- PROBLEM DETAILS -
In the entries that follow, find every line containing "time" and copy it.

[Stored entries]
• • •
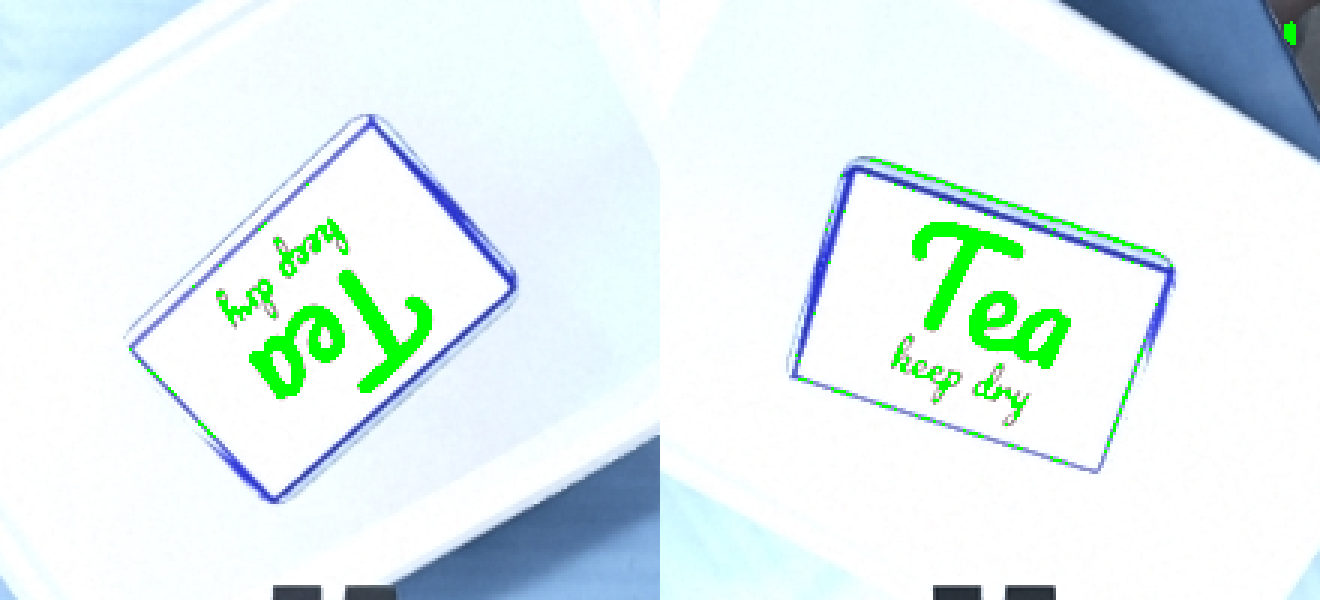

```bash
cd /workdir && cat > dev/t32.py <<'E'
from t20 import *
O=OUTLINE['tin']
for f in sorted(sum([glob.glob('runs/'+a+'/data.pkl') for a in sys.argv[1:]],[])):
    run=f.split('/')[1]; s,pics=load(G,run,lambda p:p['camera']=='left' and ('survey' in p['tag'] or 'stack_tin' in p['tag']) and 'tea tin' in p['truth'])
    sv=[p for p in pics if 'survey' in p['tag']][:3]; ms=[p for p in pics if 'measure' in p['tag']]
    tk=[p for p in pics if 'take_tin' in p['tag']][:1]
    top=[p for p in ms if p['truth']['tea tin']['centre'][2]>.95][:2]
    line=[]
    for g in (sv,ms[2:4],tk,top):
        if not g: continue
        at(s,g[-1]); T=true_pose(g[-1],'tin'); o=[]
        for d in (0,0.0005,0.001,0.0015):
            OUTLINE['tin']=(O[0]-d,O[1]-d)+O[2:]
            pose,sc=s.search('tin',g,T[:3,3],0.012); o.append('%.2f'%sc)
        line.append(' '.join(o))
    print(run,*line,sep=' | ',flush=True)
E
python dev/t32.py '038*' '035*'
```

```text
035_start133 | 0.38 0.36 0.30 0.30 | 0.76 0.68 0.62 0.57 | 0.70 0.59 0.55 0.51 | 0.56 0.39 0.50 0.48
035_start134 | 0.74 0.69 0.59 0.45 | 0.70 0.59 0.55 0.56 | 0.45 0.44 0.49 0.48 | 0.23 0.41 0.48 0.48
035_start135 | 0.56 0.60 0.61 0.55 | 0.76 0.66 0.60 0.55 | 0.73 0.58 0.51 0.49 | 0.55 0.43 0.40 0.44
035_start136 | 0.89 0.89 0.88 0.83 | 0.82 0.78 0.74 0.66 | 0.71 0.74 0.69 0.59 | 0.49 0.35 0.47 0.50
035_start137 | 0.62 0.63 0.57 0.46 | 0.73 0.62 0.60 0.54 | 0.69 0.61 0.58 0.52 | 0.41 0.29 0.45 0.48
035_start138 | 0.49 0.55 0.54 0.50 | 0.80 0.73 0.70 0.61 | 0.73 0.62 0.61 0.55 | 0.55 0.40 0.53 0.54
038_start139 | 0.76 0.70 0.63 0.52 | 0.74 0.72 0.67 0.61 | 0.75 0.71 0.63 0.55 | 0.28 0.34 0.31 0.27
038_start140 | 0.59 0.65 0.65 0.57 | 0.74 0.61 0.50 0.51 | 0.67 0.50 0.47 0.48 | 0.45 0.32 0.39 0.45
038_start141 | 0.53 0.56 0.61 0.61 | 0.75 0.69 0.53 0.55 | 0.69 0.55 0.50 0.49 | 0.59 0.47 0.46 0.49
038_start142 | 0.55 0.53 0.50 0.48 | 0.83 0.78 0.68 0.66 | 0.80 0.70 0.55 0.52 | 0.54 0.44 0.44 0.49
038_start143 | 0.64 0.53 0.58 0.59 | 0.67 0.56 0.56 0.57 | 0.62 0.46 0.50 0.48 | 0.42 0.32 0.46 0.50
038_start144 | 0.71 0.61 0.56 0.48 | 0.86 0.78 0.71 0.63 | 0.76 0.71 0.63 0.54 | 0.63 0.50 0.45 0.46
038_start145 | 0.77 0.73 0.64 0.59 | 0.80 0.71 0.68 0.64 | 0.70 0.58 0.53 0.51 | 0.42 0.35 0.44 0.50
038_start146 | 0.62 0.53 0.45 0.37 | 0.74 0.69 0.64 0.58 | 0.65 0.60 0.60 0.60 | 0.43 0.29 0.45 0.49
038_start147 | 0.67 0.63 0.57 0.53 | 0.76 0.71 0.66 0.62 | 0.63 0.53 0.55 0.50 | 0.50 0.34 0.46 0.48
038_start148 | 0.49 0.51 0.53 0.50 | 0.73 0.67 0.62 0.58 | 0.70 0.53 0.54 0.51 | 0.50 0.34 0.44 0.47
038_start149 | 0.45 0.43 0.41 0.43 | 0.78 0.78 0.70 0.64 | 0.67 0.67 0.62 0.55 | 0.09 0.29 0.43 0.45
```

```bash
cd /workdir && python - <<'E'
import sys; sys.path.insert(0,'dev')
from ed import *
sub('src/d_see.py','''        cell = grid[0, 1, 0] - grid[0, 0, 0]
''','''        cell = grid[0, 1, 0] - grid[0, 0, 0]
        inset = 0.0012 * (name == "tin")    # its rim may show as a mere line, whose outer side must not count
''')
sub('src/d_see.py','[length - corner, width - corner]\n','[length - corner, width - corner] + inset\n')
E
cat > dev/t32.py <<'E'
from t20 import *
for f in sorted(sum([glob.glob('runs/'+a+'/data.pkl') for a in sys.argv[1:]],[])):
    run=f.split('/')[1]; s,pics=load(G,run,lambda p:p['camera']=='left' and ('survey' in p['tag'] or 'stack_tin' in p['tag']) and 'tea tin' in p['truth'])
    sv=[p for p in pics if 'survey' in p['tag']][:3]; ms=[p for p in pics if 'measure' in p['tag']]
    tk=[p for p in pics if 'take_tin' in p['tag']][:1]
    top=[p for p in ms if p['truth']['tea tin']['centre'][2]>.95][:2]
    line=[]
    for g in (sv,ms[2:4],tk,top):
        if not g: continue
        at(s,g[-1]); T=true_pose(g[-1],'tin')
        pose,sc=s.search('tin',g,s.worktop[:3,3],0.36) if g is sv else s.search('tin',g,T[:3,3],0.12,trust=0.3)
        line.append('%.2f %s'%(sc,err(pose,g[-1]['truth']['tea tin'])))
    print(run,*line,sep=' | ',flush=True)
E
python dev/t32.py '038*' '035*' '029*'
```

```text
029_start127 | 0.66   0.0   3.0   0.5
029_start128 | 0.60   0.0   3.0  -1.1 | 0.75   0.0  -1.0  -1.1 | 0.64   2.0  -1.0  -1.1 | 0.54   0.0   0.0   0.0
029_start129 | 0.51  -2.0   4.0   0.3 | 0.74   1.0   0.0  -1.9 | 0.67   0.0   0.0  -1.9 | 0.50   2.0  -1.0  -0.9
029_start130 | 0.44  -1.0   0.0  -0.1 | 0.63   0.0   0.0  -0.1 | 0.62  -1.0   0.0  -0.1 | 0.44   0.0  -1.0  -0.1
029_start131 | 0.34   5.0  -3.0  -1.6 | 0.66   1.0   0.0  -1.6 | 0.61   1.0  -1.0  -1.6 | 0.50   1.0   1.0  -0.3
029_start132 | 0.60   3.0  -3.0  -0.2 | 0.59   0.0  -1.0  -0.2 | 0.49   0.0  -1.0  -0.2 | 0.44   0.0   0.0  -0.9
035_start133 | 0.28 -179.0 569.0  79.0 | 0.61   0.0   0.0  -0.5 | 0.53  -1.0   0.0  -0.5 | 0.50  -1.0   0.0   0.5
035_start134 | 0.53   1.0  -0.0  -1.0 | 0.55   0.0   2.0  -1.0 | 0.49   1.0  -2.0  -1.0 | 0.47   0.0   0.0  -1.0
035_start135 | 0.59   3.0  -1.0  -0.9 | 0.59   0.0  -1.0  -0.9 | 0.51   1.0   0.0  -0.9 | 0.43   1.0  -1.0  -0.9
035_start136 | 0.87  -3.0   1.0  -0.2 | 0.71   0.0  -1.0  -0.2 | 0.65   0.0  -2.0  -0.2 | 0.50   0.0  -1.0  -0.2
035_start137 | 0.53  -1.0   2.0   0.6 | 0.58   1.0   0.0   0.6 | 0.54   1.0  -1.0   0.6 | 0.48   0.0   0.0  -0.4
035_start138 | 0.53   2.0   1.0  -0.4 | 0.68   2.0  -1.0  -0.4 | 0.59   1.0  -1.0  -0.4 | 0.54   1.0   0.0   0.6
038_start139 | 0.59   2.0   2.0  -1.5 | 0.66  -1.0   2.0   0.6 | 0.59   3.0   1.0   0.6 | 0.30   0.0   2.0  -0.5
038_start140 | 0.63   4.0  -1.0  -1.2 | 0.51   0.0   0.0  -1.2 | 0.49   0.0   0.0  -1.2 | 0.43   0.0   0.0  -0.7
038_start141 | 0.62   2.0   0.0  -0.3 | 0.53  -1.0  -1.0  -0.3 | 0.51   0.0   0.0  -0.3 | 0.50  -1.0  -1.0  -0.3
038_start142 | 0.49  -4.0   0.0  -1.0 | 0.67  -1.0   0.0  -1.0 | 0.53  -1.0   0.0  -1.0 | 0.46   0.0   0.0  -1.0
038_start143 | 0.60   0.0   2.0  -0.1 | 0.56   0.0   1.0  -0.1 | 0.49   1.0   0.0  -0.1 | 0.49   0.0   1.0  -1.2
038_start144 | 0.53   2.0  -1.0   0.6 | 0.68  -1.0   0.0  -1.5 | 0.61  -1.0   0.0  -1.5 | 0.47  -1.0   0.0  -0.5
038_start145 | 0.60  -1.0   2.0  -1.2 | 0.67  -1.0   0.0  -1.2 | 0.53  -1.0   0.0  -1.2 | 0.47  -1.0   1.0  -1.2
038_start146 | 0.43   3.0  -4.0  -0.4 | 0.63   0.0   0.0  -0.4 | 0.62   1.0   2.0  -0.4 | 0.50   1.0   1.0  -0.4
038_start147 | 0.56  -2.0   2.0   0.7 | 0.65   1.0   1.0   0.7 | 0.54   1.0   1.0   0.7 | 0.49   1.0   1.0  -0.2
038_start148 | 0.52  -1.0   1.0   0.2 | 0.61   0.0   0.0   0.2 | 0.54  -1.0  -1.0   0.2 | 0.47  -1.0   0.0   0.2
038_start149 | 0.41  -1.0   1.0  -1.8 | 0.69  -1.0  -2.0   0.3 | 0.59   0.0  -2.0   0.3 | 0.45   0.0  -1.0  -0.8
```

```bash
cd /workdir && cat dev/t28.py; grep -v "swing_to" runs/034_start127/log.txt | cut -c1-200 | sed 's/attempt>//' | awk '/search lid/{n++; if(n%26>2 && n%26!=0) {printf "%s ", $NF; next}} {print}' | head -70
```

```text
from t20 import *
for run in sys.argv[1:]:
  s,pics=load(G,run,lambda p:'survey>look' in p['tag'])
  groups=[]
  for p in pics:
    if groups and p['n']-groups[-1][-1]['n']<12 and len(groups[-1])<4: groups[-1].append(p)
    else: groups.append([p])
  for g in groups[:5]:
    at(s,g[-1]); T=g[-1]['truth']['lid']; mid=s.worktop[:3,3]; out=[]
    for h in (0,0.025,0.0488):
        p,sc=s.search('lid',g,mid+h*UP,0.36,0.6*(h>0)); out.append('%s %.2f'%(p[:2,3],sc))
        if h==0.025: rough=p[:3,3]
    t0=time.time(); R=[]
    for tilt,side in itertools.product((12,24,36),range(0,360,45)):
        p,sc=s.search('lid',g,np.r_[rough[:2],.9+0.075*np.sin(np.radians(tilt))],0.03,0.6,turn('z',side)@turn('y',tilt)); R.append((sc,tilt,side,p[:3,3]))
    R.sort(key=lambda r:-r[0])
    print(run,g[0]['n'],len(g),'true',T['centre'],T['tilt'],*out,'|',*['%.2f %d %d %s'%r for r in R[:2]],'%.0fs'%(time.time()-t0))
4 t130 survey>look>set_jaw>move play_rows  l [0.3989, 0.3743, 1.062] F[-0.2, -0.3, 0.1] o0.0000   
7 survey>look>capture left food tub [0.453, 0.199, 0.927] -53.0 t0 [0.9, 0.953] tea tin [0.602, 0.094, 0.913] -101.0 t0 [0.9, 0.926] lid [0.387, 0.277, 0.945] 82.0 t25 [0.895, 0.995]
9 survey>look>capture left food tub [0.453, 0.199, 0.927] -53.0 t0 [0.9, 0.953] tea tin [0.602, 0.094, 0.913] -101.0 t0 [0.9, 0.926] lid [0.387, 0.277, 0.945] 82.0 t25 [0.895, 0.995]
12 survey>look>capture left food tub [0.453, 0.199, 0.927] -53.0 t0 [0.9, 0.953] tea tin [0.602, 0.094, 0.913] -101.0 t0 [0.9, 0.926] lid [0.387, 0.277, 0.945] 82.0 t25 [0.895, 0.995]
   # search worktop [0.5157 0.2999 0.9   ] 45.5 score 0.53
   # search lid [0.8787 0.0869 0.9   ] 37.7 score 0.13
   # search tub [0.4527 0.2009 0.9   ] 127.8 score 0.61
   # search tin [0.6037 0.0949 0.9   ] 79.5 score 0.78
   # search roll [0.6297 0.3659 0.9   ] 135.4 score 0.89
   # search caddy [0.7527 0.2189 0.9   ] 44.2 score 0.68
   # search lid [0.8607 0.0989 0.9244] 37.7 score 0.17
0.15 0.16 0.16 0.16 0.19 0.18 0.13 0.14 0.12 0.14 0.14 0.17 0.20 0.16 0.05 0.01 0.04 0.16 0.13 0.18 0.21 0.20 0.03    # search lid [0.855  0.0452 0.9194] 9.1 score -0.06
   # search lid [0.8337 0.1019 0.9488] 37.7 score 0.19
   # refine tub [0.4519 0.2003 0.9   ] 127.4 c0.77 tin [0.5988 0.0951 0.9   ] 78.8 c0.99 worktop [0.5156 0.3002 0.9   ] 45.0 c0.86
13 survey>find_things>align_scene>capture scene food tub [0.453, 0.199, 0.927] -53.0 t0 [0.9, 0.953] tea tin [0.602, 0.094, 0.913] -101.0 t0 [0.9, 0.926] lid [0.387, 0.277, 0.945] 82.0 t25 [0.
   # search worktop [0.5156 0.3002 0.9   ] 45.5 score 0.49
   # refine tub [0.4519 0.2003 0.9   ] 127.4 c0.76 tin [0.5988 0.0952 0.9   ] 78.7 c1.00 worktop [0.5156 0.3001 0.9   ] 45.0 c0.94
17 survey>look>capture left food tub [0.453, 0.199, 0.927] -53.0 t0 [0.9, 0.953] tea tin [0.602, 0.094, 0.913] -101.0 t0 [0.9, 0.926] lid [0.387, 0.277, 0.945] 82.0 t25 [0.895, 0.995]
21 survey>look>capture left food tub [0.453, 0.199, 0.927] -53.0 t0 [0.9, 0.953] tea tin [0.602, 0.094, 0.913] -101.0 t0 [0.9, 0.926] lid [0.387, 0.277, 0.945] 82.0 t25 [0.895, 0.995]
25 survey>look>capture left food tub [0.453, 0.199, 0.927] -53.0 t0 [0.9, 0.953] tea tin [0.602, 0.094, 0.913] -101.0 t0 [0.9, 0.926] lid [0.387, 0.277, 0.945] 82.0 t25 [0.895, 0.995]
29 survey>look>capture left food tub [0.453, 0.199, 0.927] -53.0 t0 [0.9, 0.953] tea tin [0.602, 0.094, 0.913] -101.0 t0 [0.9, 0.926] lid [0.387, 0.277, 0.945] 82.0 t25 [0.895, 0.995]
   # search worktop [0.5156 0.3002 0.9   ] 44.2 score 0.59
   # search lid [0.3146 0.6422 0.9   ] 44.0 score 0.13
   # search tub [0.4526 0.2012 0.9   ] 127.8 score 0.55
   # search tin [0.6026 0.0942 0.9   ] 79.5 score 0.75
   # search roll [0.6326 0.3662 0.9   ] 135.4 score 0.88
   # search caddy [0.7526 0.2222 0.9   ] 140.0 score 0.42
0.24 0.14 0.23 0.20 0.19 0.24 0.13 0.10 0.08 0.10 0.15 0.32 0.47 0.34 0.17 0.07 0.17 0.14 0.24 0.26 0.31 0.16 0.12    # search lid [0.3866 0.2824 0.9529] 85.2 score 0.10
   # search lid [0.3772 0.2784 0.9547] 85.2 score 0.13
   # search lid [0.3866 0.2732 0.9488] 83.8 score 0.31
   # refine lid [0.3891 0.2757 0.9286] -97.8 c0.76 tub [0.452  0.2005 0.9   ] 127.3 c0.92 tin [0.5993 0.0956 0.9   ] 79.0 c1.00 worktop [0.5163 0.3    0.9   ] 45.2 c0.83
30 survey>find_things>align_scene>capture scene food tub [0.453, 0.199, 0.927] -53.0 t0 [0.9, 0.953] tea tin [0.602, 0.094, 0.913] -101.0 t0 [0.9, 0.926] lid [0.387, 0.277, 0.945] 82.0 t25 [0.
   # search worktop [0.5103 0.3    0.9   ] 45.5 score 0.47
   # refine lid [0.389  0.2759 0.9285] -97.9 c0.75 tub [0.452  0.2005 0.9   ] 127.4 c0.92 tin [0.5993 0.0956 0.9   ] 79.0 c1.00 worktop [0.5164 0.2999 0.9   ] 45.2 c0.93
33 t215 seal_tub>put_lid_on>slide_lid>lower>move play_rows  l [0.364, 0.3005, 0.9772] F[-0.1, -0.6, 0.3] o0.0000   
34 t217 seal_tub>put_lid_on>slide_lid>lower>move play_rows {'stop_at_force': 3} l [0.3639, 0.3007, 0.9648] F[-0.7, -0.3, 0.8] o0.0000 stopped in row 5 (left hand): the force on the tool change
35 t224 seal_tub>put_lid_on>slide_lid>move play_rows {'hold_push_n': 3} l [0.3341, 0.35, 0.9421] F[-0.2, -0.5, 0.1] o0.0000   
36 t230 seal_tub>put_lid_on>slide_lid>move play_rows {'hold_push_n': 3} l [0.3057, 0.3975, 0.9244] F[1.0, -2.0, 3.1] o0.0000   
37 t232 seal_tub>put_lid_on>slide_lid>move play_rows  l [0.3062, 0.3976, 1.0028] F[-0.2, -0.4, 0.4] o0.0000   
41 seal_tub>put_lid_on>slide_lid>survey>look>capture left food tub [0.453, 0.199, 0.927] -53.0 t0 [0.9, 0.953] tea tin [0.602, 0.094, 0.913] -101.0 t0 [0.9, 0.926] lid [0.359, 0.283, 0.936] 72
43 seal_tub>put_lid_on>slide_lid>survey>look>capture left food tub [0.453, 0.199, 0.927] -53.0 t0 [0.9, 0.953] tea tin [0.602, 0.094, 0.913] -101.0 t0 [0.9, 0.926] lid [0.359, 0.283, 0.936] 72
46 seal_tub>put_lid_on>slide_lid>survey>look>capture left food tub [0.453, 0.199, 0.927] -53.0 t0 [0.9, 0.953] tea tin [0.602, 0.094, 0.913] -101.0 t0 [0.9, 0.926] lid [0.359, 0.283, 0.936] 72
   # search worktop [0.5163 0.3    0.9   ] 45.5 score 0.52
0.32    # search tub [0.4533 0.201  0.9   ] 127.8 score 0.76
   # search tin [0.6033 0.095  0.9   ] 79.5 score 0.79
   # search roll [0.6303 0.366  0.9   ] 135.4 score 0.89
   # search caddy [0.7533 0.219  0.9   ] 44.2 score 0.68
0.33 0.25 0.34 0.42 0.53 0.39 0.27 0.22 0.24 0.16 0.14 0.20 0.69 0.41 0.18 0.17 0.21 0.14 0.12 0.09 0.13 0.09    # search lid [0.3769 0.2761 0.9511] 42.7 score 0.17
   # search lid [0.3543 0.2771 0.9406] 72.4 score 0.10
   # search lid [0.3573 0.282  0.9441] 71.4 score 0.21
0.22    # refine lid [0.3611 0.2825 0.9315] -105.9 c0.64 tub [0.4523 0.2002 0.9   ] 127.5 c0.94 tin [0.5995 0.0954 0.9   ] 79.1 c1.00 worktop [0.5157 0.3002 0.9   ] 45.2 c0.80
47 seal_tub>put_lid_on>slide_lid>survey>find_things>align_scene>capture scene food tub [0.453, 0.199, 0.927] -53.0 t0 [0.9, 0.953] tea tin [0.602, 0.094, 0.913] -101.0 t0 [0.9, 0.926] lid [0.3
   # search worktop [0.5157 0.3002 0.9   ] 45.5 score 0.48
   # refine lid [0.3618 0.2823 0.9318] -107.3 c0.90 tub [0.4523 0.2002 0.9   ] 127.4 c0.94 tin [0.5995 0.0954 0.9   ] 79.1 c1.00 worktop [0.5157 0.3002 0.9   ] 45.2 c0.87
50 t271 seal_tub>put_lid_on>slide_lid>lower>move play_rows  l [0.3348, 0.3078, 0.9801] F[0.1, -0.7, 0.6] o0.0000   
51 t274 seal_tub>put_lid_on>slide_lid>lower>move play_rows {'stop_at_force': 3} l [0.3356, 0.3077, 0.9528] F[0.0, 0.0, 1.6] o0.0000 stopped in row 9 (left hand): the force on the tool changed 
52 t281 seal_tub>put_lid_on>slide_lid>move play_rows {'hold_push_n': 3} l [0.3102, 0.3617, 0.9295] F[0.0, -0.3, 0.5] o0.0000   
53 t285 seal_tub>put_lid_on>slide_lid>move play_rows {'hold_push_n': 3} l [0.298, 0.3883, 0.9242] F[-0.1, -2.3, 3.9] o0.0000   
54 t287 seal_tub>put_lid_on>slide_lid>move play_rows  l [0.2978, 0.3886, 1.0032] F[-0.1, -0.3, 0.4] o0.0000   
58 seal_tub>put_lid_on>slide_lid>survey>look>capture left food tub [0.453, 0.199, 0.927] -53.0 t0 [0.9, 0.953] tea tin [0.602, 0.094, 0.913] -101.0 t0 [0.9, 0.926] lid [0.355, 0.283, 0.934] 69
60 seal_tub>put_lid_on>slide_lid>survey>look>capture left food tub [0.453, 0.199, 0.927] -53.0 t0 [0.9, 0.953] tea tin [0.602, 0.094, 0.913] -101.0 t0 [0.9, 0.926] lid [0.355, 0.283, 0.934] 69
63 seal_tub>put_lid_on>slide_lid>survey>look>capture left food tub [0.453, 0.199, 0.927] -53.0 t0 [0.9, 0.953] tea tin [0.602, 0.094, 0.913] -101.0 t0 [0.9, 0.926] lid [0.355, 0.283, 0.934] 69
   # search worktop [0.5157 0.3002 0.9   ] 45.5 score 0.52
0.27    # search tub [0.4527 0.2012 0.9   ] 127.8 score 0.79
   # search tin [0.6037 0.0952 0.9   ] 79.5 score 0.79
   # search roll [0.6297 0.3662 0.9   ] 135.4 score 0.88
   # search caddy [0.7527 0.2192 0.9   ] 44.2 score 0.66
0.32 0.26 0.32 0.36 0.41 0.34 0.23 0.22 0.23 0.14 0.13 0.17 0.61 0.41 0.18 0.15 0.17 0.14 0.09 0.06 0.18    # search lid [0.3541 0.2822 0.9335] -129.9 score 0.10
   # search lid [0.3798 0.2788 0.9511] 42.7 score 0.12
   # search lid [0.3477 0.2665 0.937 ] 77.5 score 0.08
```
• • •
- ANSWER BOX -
    t0=time.time(); R=[]
    print(run,g[0]['n'],len(g),'true',T['centre'],T['tilt'],*out,'|',*['%.2f %d %d %s'%r for r in R[:2]],'%.0fs'%(time.time()-t0))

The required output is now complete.